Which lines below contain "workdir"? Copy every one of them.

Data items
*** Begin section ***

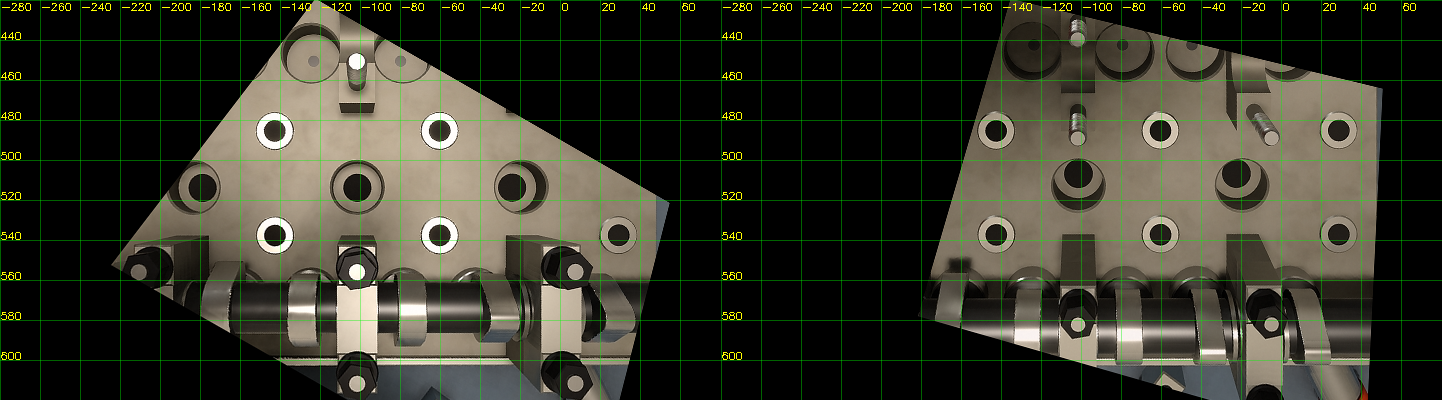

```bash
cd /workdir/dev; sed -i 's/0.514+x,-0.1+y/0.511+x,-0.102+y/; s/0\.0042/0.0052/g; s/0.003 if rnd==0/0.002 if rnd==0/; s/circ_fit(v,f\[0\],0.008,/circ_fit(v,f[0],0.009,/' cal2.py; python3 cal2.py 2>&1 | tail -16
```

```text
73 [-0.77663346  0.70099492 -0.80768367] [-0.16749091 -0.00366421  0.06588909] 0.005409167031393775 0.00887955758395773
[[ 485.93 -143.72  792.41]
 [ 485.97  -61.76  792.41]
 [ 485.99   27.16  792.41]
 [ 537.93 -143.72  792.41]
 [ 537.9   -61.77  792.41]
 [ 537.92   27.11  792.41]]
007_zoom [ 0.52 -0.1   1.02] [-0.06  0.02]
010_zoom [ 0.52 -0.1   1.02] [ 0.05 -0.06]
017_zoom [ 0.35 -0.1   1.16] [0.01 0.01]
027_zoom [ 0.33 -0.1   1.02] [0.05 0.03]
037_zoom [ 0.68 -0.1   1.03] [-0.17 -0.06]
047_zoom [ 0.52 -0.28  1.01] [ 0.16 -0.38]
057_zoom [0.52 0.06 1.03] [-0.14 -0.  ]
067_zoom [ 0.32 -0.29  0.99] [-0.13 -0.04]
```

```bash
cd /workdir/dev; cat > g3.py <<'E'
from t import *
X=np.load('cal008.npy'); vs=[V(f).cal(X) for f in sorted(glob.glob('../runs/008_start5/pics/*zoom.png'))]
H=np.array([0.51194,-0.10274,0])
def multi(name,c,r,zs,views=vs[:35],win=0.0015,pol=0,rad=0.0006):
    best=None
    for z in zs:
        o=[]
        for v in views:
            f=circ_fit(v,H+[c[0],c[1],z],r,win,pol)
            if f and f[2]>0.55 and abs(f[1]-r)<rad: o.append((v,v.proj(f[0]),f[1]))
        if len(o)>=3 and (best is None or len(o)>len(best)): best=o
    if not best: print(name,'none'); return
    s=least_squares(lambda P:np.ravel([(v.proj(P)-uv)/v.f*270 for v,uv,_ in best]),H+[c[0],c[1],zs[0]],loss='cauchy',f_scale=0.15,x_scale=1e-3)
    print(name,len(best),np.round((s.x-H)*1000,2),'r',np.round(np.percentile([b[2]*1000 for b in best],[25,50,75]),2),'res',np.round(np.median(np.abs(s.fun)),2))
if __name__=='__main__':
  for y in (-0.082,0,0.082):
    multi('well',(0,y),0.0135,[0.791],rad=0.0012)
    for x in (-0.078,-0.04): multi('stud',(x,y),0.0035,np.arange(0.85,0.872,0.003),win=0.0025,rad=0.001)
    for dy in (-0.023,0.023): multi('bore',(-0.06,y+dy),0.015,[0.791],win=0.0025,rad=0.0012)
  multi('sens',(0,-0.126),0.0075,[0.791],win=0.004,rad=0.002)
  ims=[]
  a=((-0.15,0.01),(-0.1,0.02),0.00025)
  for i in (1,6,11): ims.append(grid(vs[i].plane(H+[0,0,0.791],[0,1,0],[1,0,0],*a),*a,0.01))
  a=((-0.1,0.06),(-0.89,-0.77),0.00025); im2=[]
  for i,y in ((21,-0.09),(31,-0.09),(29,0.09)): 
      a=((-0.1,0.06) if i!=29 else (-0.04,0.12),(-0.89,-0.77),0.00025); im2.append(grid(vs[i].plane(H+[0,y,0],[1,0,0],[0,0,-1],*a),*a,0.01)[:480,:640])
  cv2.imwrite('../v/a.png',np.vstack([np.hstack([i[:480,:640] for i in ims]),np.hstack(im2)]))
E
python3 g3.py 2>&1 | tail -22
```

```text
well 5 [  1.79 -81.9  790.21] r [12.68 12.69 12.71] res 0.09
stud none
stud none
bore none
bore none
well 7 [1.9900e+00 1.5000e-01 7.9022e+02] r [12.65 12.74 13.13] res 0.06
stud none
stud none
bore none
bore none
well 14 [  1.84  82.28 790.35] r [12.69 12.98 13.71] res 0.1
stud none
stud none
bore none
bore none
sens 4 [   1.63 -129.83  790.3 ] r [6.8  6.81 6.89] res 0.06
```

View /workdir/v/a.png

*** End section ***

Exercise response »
cd /workdir/dev; sed -i 's/0.514+x,-0.1+y/0.511+x,-0.102+y/; s/0\.0042/0.0052/g; s/0.003 if rnd==0/0.002 if rnd==0/; s/circ_fit(v,f\[0\],0.008,/circ_fit(v,f[0],0.009,/' cal2.py; python3 cal2.py 2>&1 | tail -16
cd /workdir/dev; cat > g3.py <<'E'
View /workdir/v/a.png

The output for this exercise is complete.